Squeezing that extra performance at not cost is always welcome.
 

truth411

Member
What make you think it will be as good as DLSS 2.0?

Even if its not and say with AMD verison you have to have a little more resolution to equal DLSS 2.0 performance, thats still a huge performance savings.
My Guesstimate

AMD FX 1600p = Nvidia DLSS 1440p In performance.

Thats still a huge performance savings compared to native 4k. And the performance savings can be repurposed elsewhere.
 

Rikkori

Member
There is no reason why it can't be the same qualitatively as DLSS 2.0. The question is more about the performance difference and whether they'd take the performance or the quality. The only thing DLSS does anyway is the clamping step, which is what the ML is trained for. That's it. Then there's a cost to run that model on the GPU during runtime, which is where the performance difference would emerge (due to no tensor cores). Though even here it's not necessarily a given that FSR would be slower, after all RDNA 2 has the edge over Ampere in FP16 (3080 = 30 TF vs 6800 XT = 42 TF FP16).

That being said, if it's the same quality but let's say it lacks 10% of the performance saving of DLSS, is anyone gonna cry over that?

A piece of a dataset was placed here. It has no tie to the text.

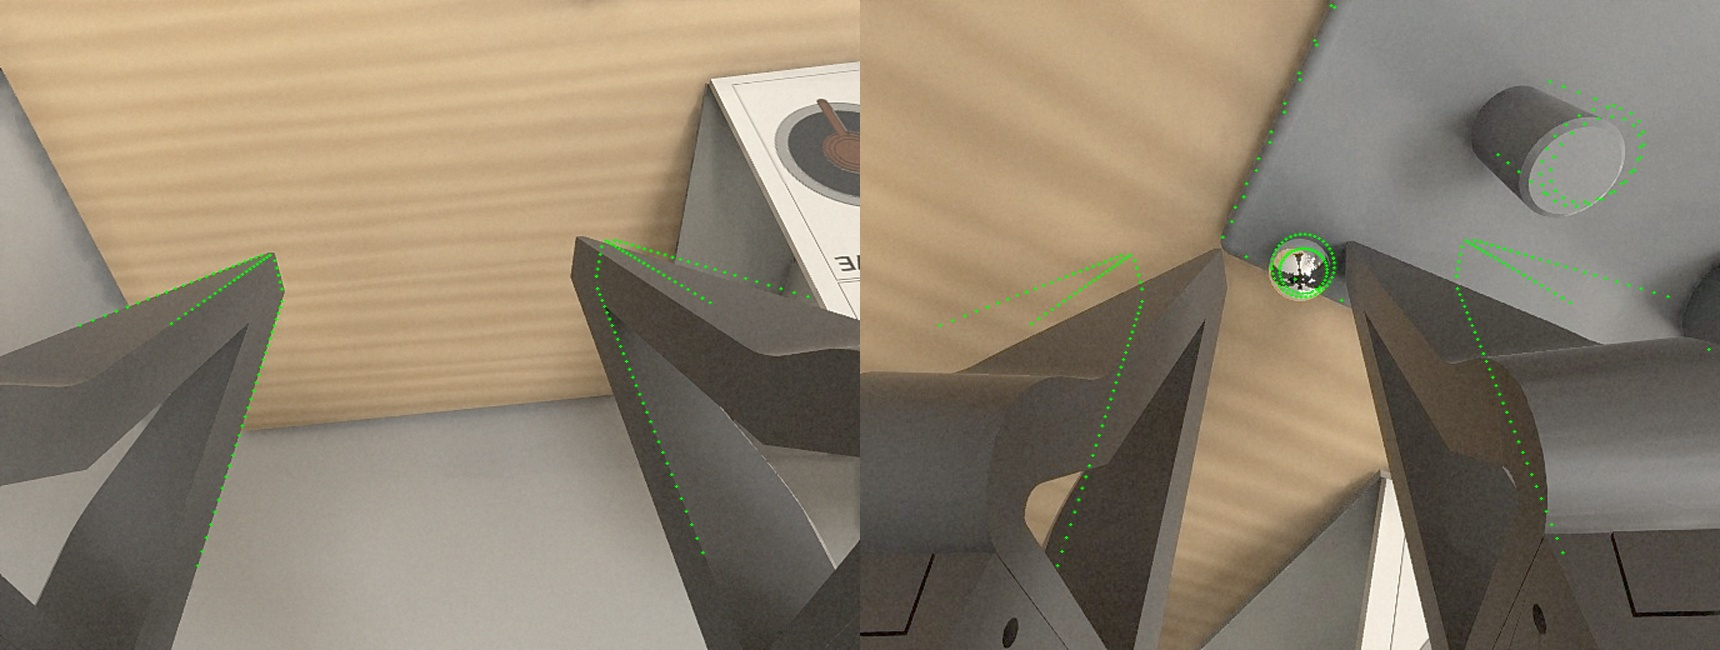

Naaah.
 
I doubt it will have much impact.

There are already various reconstruction methods available which produce a reasonably convincing 4k image from a roughly 50% base.

And nobody thinks it's gonna be as good as DLSS, so it's unlikely to be SIGNIFICANTLY better than something like checkerboarding.

So I'm not sure there's really a need for another offering.

At best it'll just mean slightly more convincing reconstructions (ie no added performance) and an off the shelf solution for studios still just using 1440p.

I hope I'm wrong but I doubt it's gonna be game changing.
well DLSS is undoubtably game changing so anything in that same ballpark will be a massive boon to consoles
 

Hunnybun

Member
well DLSS is undoubtably game changing so anything in that same ballpark will be a massive boon to consoles

Well from what I understand DLSS offers 4x the base resolution for results significantly better than checkerboarding (2x the base res).

I guess if AMD's thing could get something like checkerboarding at maybe 3x the base res then that would be a worthwhile improvement. Guess we'll see.